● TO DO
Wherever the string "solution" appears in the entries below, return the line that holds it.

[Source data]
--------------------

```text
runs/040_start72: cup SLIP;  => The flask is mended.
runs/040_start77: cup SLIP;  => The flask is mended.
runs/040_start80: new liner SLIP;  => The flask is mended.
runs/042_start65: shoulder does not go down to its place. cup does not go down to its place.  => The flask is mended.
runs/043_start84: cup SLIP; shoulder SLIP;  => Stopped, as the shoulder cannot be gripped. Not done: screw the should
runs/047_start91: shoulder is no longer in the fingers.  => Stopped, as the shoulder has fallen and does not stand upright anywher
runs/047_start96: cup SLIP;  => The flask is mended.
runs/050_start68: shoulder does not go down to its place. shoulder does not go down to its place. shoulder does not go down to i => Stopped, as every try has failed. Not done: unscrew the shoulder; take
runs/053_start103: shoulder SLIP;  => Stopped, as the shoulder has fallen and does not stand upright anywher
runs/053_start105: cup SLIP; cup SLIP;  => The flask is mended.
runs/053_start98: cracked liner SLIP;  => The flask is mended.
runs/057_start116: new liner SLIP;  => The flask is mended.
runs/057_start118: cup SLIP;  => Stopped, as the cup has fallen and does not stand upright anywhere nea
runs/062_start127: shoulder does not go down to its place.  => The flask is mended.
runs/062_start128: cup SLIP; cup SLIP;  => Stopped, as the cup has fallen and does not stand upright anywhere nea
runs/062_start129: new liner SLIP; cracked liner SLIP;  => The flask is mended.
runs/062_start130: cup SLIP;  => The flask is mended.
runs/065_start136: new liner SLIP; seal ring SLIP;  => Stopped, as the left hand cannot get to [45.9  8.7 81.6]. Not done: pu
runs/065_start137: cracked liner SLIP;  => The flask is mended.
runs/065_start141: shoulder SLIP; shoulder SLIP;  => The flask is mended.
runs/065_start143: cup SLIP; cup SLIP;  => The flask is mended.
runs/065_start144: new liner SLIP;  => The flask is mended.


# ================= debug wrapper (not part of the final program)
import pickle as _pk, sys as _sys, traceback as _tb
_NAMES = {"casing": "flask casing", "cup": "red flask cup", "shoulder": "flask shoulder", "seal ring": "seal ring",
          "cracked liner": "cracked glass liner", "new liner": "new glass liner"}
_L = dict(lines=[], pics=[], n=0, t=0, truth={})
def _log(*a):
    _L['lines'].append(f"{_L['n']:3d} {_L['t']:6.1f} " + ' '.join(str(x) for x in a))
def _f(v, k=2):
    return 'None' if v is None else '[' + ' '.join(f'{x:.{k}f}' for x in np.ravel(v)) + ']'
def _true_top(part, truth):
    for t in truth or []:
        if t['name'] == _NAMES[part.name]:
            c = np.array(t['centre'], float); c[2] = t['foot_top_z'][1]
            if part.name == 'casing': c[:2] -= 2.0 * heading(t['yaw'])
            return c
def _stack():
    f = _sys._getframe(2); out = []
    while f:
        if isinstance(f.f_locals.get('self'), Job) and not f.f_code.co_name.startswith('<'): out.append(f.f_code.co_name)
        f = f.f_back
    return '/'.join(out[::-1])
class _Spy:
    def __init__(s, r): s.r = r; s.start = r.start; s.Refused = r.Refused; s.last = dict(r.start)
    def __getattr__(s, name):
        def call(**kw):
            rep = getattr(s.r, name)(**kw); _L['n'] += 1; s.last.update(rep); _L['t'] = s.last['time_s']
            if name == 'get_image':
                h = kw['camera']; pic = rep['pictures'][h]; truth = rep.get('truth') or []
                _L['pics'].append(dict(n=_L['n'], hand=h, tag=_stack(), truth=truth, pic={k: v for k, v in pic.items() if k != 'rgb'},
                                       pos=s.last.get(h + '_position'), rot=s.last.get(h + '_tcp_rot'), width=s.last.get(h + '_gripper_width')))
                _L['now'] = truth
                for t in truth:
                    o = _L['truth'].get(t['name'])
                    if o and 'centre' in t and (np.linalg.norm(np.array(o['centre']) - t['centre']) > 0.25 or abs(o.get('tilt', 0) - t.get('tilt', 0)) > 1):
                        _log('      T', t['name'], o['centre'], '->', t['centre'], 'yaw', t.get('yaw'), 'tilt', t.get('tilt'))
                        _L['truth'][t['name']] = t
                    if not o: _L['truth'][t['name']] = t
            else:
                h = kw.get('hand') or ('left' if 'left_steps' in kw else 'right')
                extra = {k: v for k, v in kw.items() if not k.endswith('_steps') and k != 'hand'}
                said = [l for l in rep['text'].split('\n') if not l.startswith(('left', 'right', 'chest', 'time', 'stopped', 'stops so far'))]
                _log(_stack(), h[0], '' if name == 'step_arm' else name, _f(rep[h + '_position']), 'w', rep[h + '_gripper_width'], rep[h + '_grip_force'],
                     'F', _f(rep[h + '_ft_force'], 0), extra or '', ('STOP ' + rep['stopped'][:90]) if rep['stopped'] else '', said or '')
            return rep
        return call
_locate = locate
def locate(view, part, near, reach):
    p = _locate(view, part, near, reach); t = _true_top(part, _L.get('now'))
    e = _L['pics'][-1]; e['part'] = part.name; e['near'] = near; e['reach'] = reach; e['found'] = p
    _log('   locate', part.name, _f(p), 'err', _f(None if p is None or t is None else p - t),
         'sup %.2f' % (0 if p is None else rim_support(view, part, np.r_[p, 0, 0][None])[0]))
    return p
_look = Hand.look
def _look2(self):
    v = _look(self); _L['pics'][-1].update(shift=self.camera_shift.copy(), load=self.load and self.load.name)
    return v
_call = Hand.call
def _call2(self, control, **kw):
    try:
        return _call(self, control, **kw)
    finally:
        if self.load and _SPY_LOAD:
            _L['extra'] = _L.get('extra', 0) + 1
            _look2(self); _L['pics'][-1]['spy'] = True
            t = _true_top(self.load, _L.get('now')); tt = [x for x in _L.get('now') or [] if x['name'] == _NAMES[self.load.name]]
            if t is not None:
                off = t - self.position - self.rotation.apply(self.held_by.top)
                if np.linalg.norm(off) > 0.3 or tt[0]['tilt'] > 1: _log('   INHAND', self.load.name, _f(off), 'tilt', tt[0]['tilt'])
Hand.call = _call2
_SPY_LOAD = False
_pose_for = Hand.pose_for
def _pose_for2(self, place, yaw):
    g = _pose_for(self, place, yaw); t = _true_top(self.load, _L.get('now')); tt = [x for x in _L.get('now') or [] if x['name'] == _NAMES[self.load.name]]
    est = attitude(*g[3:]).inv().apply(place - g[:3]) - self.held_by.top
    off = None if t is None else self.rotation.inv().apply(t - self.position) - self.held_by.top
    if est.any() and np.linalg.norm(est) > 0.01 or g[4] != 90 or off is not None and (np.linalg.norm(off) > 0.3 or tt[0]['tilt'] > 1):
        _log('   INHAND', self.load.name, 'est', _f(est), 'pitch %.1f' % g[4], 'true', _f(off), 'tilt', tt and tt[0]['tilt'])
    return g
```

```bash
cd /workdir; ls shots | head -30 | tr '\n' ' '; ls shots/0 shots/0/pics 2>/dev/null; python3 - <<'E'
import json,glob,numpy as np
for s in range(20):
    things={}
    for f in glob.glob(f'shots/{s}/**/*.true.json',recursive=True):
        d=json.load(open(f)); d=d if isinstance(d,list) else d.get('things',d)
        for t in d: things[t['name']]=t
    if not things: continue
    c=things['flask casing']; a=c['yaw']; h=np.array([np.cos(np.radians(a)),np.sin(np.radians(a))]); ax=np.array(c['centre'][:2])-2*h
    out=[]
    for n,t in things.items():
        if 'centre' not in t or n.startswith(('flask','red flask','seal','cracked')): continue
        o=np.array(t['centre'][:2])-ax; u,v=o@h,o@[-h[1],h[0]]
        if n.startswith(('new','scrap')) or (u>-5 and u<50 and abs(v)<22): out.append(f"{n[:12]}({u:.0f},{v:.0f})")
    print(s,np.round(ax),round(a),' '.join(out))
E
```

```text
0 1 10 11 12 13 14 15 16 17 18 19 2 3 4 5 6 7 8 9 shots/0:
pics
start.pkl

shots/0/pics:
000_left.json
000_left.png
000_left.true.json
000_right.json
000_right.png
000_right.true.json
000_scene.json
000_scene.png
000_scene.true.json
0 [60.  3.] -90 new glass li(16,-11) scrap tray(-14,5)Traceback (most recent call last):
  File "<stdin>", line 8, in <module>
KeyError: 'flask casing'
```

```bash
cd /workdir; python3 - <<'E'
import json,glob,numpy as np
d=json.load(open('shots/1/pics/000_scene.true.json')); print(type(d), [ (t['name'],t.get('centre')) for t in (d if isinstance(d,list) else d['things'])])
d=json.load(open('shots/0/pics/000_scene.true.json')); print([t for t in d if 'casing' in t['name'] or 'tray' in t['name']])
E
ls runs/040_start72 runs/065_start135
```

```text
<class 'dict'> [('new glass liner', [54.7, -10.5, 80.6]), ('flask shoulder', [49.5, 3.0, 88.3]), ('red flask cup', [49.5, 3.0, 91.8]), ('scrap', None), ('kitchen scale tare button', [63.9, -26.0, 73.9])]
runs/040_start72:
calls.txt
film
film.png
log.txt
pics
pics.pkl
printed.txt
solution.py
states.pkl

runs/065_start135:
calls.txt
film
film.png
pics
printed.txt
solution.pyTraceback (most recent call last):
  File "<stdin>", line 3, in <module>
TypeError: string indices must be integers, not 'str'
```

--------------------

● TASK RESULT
solution.py
solution.pyTraceback (most recent call last):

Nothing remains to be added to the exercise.